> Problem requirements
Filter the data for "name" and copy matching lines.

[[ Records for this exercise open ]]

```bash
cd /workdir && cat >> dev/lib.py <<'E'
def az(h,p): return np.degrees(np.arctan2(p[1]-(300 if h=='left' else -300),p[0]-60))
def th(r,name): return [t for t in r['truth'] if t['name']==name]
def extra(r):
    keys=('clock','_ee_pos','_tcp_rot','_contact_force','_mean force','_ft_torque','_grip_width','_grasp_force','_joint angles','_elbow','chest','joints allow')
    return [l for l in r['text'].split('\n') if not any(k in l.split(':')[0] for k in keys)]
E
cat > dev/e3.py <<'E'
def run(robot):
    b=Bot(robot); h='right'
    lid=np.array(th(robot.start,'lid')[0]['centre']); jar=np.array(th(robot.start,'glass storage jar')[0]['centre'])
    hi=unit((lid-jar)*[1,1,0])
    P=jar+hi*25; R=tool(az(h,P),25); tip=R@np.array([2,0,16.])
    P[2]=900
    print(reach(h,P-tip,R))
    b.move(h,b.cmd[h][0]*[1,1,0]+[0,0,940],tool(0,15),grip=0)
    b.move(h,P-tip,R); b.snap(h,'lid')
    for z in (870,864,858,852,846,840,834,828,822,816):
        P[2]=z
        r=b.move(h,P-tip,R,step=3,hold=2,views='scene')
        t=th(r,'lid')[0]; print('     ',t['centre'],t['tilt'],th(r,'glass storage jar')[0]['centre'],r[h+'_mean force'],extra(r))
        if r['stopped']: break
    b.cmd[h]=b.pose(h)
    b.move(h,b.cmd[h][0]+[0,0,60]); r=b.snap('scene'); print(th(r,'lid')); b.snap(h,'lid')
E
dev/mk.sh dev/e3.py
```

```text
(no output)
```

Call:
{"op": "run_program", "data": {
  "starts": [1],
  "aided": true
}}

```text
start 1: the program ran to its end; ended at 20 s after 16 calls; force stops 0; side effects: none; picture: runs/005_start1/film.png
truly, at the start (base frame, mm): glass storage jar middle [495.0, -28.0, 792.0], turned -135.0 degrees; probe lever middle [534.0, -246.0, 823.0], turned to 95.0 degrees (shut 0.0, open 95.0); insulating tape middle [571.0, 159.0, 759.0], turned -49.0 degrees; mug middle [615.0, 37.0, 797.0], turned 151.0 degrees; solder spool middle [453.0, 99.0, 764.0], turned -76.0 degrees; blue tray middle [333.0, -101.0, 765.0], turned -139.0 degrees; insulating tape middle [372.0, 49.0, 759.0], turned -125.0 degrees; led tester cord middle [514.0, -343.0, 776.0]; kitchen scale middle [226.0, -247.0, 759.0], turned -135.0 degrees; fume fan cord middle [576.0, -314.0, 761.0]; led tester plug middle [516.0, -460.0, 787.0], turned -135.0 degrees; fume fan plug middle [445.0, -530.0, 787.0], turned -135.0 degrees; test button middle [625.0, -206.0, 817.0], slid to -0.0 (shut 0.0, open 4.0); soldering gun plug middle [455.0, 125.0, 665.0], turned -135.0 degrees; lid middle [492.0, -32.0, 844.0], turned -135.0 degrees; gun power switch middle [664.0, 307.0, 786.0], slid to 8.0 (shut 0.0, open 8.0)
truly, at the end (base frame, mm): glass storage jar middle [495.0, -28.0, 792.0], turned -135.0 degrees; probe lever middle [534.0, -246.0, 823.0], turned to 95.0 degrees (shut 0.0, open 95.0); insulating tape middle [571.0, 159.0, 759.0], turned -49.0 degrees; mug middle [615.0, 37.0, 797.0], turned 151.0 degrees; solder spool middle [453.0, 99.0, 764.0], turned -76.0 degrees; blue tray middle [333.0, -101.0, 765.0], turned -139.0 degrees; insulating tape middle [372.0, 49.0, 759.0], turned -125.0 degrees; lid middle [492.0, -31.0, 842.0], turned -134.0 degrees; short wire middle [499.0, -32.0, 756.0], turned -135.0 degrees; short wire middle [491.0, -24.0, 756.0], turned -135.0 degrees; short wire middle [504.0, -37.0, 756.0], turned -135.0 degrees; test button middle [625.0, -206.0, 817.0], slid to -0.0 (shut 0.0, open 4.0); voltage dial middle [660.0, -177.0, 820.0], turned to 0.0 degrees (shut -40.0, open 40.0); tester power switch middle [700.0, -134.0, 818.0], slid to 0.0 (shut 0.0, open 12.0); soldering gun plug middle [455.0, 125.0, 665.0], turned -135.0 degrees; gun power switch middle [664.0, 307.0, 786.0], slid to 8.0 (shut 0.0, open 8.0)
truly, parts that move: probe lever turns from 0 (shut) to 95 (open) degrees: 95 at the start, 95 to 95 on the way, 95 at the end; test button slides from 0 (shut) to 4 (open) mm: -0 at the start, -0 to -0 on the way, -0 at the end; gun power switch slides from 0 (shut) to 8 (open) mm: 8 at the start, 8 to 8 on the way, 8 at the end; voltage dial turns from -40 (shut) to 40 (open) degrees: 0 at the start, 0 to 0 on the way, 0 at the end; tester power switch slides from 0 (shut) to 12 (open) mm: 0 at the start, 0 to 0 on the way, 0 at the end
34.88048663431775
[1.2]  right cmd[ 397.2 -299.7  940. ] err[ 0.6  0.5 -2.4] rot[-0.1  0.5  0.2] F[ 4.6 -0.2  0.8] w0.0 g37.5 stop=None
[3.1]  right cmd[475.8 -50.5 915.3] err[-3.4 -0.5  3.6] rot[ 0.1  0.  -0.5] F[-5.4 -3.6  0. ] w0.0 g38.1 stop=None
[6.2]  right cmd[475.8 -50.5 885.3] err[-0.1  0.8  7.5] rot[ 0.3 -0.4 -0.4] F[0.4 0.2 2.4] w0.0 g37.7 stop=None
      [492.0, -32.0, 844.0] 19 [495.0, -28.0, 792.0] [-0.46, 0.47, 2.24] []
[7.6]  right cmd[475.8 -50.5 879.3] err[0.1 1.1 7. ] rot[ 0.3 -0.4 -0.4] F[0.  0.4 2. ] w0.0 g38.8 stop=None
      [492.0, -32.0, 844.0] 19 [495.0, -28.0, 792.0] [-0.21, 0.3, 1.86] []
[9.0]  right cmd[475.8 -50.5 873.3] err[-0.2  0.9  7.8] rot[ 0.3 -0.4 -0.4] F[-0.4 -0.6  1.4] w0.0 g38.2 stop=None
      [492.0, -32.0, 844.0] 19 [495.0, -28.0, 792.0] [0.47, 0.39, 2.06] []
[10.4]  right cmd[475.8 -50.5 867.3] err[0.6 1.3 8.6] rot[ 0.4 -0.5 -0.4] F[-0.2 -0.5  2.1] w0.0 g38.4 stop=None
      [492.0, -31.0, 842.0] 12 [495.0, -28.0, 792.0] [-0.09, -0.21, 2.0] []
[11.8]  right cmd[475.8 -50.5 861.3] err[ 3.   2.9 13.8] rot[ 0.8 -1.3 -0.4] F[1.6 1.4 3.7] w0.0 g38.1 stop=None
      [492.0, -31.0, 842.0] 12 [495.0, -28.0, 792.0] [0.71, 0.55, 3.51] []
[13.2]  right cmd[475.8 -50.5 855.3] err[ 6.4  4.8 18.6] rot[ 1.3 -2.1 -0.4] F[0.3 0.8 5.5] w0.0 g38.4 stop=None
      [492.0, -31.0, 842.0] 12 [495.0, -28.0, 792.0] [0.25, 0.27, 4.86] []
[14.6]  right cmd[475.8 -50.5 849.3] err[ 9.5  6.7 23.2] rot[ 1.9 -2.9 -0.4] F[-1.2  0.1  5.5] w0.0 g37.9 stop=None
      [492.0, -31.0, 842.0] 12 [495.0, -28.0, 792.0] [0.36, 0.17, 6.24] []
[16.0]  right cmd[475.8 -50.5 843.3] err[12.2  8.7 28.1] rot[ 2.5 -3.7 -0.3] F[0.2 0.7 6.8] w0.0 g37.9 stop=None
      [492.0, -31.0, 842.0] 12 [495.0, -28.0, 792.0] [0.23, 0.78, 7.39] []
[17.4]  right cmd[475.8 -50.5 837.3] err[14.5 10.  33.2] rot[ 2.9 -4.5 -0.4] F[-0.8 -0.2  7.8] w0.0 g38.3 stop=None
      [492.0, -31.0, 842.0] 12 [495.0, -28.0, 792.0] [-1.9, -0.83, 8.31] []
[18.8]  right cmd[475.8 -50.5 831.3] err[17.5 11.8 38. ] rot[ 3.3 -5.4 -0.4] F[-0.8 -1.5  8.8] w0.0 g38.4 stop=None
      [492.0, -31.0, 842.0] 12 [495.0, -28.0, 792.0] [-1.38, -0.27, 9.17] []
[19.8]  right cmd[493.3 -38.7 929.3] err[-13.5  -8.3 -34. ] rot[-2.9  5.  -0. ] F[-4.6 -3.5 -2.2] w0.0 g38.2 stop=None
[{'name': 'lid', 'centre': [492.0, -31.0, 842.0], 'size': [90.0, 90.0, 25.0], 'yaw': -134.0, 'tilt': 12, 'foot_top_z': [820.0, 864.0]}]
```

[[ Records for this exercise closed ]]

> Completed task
def th(r,name): return [t for t in r['truth'] if t['name']==name]
[{'name': 'lid', 'centre': [492.0, -31.0, 842.0], 'size': [90.0, 90.0, 25.0], 'yaw': -134.0, 'tilt': 12, 'foot_top_z': [820.0, 864.0]}]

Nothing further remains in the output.